As events are unfolding Mr. Aziz has skipped the issue of macro level
vision and direction altogether, as if that were an unequivocal certainty
that all and sundry in his team - politicians and bureaucrats - understood
perfectly well to the nth. degree of detail and it was simply a matter
of getting on with the job. He has asked all ministers to prepare
Gantt charts for next 100 days of their own chosen targets, six for
each ministry. The immediate result I can foresee is that Microsoft's
Project Manager is going to push aside the ubiquitous Power Point
as the most popular software in the ministries, if they were to go
about it in the right way. Forgive the wishful thinking on my part;
I am an incurable optimist.
What six targets? Who is going to determine them? Will the targets
of different ministries fit smoothly into an overall national grand
plan? Or will they contradict and nullify each other? Who will oversee
that investment in one sector does not cannibalise resources of another
sector? Are 60 odd 'Nizam Saqqa's' going to be unleashed on this country?

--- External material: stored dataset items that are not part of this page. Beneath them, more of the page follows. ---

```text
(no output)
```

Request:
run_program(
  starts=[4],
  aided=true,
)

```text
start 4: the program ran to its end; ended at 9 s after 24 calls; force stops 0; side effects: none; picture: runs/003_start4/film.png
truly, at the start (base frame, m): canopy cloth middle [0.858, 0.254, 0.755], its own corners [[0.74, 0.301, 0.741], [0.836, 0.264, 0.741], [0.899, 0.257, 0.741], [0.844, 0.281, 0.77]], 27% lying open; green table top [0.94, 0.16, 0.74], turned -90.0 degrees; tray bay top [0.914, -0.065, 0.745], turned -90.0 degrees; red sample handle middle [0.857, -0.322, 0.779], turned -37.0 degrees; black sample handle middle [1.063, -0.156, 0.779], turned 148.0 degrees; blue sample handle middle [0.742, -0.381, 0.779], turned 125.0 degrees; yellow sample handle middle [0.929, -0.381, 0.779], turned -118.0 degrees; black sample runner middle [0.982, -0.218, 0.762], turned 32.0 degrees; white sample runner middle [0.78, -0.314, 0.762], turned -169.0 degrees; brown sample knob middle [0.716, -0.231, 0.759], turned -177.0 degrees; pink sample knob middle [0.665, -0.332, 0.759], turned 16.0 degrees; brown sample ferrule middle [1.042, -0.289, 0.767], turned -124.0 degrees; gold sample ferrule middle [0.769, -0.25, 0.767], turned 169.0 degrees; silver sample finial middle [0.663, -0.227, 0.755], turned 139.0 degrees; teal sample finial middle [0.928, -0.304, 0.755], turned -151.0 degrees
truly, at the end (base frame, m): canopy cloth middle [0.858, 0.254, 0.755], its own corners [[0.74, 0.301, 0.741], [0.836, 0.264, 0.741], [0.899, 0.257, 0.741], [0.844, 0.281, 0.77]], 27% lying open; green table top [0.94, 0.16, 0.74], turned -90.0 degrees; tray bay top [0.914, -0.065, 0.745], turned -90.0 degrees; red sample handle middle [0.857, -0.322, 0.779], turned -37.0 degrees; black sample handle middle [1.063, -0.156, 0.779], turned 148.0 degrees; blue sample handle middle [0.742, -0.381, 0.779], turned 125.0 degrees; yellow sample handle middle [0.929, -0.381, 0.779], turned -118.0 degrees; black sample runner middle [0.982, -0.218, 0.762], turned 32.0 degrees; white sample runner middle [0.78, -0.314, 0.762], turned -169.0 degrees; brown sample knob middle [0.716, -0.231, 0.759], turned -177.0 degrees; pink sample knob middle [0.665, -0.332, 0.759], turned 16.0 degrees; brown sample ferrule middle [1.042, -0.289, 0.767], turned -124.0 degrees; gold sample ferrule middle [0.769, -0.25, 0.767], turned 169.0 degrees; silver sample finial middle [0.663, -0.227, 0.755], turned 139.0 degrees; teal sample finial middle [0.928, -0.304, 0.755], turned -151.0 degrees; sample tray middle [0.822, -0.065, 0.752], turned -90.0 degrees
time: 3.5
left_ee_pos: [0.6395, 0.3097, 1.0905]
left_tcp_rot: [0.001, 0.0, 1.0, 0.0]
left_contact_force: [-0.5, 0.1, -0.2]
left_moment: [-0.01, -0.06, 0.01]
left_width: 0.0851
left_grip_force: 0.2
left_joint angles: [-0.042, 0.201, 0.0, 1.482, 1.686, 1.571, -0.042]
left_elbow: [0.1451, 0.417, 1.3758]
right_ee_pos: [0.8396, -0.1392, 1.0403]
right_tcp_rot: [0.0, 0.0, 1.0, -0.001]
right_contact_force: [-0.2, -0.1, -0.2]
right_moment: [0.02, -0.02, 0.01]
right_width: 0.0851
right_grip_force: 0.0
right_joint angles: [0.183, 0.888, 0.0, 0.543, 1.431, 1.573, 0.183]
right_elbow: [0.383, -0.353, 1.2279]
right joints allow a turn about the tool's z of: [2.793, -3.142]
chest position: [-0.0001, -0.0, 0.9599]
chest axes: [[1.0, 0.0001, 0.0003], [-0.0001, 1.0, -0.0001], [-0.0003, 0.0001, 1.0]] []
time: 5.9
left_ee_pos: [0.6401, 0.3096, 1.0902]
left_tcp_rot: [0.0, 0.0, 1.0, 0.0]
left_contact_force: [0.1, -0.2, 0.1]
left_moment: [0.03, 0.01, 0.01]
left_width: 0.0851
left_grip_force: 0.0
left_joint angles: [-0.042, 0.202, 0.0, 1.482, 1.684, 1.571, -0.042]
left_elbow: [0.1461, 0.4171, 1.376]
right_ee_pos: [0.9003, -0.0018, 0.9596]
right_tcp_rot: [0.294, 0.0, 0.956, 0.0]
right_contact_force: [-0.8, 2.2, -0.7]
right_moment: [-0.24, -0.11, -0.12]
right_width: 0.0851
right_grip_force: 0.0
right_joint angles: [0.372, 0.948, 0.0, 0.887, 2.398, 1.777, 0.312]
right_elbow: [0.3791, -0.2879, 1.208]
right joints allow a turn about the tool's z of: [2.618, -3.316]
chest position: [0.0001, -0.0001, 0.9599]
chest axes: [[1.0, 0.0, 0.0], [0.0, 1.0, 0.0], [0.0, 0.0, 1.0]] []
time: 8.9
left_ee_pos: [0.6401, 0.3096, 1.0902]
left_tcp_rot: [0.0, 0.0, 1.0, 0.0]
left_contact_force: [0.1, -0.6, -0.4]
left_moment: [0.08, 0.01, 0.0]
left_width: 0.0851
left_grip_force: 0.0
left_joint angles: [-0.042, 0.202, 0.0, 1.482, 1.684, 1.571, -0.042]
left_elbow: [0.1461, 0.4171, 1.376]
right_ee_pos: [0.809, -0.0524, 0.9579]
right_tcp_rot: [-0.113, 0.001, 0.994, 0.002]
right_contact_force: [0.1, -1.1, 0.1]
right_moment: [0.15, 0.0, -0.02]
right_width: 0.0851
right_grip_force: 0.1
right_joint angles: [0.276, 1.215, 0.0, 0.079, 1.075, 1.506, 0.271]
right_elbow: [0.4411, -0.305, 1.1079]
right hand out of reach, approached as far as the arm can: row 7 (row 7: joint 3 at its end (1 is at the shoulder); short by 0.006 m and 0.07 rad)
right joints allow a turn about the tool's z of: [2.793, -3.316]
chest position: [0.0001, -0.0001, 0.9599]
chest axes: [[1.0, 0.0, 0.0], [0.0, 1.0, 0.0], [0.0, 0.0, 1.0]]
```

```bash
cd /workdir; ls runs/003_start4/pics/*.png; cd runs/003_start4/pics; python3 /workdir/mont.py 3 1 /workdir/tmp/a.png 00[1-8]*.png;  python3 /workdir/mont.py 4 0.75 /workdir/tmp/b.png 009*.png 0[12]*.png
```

Do the ministers have the wherewithal to determine where their ministry
fits into the overall matrix of national economy? Who is going to
determine that these targets are not motivated by political or vested
commercial interests?
The sheer logistic enormity of the task seems mind boggling! What
happens, let's say, when 32 ministries present 6 plans each to the
Prime Minister. There are 192 projects on the table. How long will
it take to reconcile the sympathetic and antipathetic vectors between
these proposed plans? I assume a green light would be required before
the ministers can race out of their blocks. How soon will that green
light come?
Here are a few examples of what I am fretting about. The interest
of the consumers is invariably at odds with the interest of the domestic
'tariff protected' industries like sugar, automobiles, synthetic fibres
etc. Whose interest will which ministry be giving priority to? The
local vanaspati ghee industry thrives at the cost of domestic farmers
and solvent extraction and oil refining industry. So a plan to boost
domestic oilseeds production with a benevolent policy towards ghee
industry will cancel each other out. A policy conducive for fast growth
of garments industry will impinge upon cotton processing industry,
in the short run at least.
The value chains in each sector run across many ministries, e.g. cotton
crop is dealt by provincial agriculture departments, its research
by MINFAL; ginning is under provincial Industries Department and Ministry
of Industries and Production; cotton lint trade is under Ministry
Of Commerce; spinning mills come under Industries but the international
trade of raw cotton, lint and textiles under Commerce. The taxation
of all these sub-sectors is determined by CBR under Ministry of Finance.
The quality standards that matter so much in exports are set and monitored
by Pakistan Standards and Quality Control Authority, which is under
the Ministry of Science and Technology. We have been lamenting the
lack of inter-ministerial coordination despite the fact that each
secretary or minister sits on at least 60 committees at any given
point in time. The committees do exactly what they are good at - procrastinate
decisions ad infinitum.
Creating more ministries is not going to improve things, I can promise
you. If anything, the ministries of Agriculture, Industries and Commerce
should have been amalgamated to form just one ministry of trade and
production. Anyway, that is another subject of organizational restructuring,
which is beyond the scope of this column.
I am afraid this 'banker's approach' to governance is too linear.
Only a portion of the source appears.